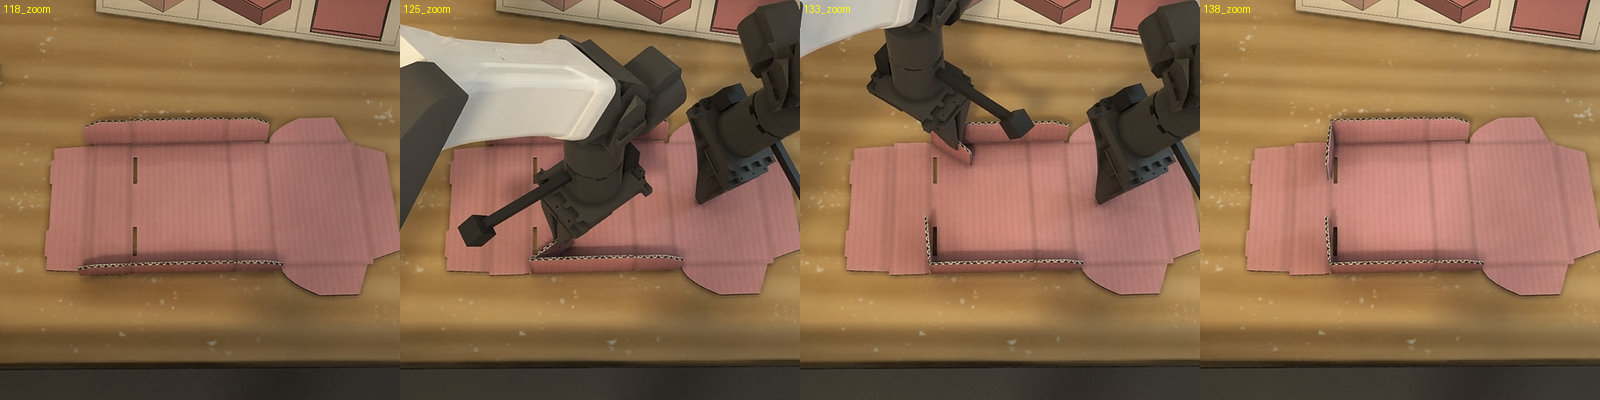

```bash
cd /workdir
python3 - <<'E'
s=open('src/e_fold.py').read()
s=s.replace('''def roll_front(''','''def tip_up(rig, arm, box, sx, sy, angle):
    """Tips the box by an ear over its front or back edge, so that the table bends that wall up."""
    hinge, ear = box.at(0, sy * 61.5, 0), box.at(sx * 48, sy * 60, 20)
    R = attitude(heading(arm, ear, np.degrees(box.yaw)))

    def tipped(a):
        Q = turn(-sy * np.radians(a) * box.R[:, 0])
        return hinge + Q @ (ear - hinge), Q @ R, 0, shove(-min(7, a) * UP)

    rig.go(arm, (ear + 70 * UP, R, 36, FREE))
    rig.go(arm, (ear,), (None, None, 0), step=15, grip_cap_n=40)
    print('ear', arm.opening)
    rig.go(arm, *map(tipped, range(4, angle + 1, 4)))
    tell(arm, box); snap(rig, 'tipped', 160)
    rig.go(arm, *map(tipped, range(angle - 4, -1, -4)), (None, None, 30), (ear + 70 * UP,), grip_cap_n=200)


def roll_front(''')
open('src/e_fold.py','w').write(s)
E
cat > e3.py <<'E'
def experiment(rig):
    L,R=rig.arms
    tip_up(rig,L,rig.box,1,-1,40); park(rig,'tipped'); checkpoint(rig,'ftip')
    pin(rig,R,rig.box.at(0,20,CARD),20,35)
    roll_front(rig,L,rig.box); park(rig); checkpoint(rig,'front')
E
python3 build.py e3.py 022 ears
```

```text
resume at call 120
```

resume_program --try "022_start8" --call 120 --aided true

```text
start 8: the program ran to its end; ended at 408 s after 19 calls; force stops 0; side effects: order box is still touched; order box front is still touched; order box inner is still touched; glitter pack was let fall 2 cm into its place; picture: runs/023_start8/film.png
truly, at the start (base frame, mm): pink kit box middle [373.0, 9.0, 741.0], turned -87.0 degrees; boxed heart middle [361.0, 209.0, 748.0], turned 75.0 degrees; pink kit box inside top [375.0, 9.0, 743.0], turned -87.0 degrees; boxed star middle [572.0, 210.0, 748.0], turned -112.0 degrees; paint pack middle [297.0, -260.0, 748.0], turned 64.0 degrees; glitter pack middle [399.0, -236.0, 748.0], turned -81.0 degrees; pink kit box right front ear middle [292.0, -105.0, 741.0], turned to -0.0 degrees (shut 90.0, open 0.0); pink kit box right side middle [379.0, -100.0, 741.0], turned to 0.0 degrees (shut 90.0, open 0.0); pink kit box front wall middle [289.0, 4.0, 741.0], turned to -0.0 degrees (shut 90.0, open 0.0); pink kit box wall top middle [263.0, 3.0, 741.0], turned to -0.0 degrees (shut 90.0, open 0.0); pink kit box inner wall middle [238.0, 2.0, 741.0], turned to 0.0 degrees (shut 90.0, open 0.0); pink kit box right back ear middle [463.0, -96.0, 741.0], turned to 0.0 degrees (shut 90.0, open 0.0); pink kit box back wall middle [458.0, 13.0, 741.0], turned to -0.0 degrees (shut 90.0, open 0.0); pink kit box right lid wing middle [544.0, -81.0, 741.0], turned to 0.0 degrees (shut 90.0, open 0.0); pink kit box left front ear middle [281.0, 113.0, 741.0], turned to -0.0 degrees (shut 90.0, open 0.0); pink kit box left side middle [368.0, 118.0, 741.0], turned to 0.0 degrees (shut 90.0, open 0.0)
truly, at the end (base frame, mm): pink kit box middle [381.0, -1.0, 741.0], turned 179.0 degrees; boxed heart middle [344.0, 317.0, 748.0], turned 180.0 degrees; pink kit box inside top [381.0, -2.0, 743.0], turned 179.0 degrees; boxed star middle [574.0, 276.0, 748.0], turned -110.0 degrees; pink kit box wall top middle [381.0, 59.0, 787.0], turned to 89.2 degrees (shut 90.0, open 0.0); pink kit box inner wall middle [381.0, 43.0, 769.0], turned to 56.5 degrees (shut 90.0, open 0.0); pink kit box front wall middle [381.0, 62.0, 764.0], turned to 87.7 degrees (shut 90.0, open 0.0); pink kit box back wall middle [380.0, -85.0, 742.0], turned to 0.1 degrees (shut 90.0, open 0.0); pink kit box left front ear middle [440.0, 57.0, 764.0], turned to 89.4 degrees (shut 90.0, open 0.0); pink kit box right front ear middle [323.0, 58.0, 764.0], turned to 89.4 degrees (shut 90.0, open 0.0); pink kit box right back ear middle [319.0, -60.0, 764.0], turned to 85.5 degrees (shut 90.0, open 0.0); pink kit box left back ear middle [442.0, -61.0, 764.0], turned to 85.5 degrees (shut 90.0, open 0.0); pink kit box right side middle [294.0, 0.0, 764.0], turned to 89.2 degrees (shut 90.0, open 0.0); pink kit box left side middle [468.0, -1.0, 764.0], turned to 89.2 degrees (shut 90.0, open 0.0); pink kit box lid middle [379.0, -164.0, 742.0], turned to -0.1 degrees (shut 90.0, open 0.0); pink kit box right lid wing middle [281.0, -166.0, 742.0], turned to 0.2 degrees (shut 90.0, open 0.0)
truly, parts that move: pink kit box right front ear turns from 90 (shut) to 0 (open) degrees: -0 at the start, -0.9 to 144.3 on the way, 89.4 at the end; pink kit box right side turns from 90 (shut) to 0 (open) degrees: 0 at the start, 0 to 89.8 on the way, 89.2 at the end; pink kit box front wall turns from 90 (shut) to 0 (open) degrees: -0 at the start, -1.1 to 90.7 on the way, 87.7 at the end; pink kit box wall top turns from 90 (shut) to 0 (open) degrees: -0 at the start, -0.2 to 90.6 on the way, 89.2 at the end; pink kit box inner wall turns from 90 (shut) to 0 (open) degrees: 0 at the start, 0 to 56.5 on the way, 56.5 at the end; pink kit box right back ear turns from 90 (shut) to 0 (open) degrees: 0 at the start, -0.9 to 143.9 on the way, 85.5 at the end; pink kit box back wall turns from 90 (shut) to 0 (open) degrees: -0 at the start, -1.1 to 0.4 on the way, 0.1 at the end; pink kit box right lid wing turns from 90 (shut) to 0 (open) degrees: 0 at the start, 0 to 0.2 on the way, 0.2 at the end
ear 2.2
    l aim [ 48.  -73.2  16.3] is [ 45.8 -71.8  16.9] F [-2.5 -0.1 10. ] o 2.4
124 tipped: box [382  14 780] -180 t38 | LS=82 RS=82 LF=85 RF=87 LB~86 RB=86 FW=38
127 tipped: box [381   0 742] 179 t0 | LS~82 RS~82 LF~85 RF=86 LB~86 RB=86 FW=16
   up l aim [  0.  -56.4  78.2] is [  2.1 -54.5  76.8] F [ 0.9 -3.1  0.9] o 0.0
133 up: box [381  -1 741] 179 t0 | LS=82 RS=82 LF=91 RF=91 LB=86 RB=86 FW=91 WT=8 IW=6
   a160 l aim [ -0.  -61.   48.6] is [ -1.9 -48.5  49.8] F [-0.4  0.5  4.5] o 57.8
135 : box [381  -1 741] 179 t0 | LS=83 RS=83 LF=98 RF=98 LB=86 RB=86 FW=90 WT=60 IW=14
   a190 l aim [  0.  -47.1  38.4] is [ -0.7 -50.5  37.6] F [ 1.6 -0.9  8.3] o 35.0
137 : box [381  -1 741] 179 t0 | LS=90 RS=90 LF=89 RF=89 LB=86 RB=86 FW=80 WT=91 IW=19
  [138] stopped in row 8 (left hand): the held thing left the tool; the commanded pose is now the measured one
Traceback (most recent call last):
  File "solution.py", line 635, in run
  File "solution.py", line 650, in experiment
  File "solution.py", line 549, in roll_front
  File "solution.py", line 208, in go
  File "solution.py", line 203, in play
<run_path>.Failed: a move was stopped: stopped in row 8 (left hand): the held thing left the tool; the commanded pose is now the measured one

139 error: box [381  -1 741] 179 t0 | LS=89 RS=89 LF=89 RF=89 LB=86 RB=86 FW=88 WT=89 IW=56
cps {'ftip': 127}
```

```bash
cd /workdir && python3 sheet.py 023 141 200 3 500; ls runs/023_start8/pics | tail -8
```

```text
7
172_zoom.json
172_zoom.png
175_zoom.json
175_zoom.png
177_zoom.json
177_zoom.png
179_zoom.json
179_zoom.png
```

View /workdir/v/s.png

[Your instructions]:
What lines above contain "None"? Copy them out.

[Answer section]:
    rig.go(arm, (ear,), (None, None, 0), step=15, grip_cap_n=40)
    rig.go(arm, *map(tipped, range(angle - 4, -1, -4)), (None, None, 30), (ear + 70 * UP,), grip_cap_n=200)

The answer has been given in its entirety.